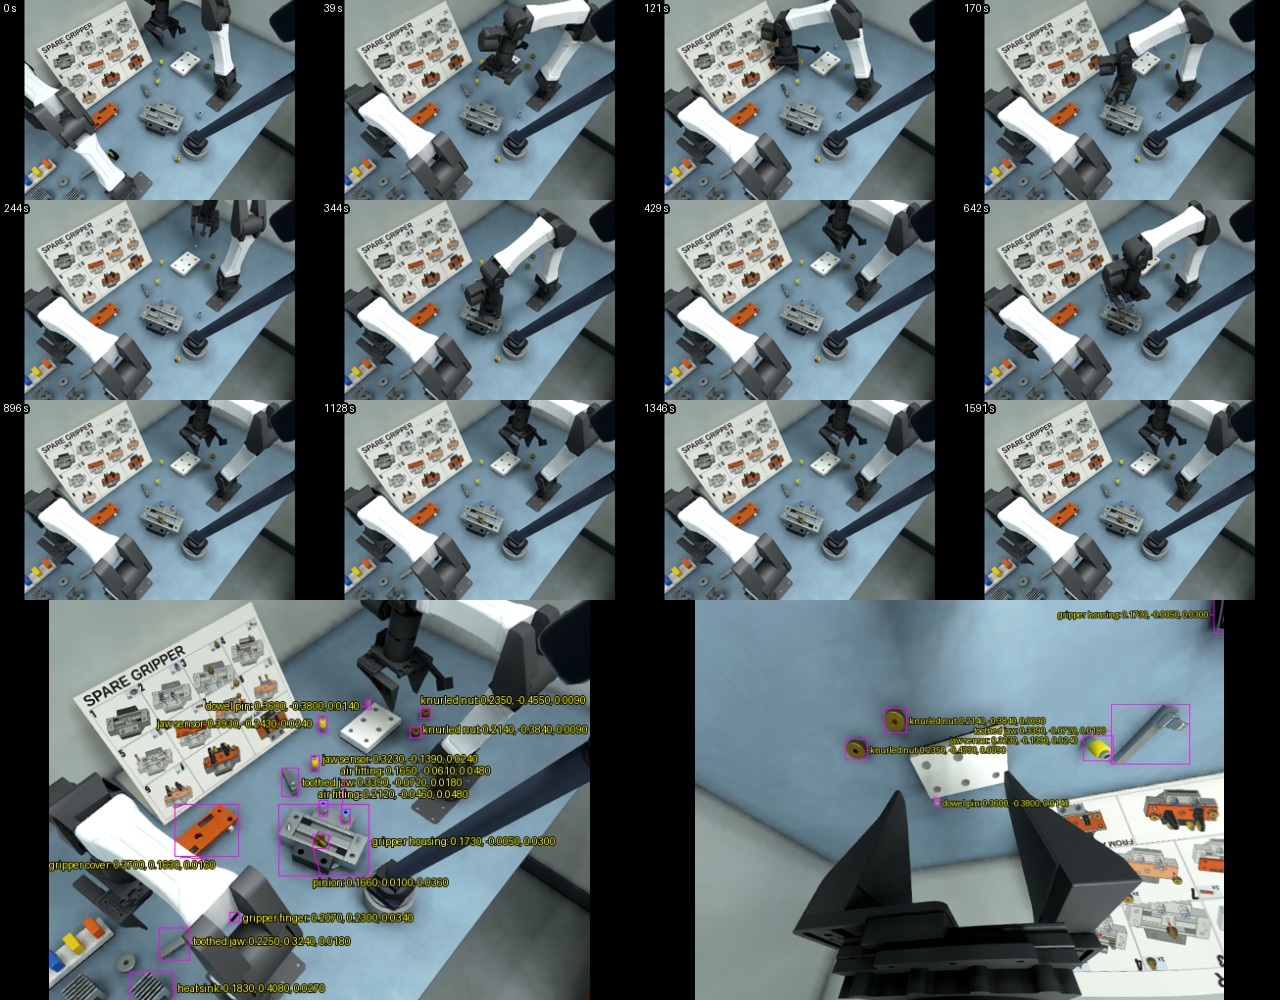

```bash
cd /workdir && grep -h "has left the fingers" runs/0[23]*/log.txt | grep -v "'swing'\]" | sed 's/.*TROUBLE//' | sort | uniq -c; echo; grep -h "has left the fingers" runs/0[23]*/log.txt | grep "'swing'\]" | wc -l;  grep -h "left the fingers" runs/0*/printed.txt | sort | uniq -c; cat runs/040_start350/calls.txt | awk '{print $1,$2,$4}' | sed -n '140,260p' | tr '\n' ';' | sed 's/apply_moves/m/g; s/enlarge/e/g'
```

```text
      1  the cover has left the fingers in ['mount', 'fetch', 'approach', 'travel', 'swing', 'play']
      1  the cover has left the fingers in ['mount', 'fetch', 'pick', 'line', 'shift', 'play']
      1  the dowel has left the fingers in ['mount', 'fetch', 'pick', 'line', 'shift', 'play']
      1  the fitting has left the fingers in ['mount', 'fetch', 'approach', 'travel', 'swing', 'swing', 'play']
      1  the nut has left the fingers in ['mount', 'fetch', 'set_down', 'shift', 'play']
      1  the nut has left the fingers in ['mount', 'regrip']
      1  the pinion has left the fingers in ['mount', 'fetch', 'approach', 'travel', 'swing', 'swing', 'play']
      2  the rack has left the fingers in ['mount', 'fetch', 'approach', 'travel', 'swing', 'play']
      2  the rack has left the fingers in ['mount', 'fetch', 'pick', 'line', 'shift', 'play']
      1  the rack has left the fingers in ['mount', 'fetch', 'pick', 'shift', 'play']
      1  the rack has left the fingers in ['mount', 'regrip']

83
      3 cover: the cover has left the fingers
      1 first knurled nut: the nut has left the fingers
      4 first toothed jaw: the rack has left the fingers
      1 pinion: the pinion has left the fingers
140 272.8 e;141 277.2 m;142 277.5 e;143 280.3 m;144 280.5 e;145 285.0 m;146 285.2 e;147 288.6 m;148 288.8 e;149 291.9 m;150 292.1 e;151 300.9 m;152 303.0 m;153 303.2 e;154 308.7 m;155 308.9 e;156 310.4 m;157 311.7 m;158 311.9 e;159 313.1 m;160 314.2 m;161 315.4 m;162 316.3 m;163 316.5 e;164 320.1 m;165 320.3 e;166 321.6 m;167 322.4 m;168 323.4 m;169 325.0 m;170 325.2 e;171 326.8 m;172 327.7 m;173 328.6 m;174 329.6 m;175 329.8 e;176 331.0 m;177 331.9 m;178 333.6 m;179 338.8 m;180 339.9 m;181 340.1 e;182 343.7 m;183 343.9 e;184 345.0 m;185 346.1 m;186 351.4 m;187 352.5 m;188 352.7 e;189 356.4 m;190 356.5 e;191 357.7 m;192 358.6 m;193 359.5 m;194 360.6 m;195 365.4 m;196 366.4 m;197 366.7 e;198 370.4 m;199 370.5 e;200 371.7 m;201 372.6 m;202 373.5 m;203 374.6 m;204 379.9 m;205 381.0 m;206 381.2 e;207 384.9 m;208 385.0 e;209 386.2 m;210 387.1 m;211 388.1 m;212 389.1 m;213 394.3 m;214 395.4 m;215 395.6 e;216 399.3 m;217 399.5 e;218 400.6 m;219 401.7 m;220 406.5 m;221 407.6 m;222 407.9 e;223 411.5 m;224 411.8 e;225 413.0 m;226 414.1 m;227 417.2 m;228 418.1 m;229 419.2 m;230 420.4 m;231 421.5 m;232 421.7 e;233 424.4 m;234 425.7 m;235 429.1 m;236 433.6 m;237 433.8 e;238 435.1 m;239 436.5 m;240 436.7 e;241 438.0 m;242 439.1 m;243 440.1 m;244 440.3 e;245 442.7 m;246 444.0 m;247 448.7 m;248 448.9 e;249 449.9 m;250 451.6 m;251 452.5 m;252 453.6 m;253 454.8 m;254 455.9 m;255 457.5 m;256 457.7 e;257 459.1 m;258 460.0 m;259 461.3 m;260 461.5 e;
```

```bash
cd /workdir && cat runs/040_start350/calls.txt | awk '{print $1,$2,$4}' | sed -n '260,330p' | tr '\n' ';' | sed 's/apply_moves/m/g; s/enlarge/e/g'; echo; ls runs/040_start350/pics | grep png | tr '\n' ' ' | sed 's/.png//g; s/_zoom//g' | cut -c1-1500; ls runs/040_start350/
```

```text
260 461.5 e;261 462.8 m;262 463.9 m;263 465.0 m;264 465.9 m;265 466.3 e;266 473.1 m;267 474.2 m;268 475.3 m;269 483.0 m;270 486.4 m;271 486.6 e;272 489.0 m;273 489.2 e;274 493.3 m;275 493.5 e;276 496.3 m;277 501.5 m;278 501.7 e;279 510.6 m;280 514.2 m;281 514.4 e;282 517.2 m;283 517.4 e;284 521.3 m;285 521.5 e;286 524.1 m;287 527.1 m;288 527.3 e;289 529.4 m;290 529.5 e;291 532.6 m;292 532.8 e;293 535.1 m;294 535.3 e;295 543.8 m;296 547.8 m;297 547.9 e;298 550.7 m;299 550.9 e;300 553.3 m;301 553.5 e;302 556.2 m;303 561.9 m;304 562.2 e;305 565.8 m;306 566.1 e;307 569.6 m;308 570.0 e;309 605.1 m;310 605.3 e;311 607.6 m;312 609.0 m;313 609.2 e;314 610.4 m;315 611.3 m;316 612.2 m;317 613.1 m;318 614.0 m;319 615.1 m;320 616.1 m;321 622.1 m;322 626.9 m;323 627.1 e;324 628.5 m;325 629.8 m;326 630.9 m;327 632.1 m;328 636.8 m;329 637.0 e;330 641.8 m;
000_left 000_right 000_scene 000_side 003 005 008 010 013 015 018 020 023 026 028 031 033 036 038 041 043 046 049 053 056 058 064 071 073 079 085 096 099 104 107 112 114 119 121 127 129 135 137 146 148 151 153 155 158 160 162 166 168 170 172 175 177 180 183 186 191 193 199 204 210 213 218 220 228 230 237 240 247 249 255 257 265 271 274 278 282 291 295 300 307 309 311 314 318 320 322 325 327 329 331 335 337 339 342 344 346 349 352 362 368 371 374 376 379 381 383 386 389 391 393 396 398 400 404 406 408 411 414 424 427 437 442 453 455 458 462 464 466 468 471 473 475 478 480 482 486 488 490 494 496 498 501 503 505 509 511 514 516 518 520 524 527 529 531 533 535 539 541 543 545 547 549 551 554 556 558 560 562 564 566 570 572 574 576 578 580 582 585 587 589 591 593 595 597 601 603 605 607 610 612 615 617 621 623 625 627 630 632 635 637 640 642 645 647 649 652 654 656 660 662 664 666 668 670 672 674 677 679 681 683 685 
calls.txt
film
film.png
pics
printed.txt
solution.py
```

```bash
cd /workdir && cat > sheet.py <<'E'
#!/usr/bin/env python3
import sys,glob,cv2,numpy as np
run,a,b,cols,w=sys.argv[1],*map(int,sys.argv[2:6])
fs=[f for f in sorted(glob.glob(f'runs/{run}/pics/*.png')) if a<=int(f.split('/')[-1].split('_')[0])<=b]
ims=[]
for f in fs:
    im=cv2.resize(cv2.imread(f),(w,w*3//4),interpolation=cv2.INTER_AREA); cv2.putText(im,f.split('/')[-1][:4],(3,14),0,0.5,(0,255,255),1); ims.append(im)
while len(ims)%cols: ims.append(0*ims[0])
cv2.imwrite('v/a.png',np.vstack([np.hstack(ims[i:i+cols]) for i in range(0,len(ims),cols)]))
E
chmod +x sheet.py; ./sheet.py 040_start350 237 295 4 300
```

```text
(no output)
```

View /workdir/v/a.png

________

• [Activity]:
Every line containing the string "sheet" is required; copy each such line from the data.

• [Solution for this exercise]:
cd /workdir && cat > sheet.py <<'E'
chmod +x sheet.py; ./sheet.py 040_start350 237 295 4 300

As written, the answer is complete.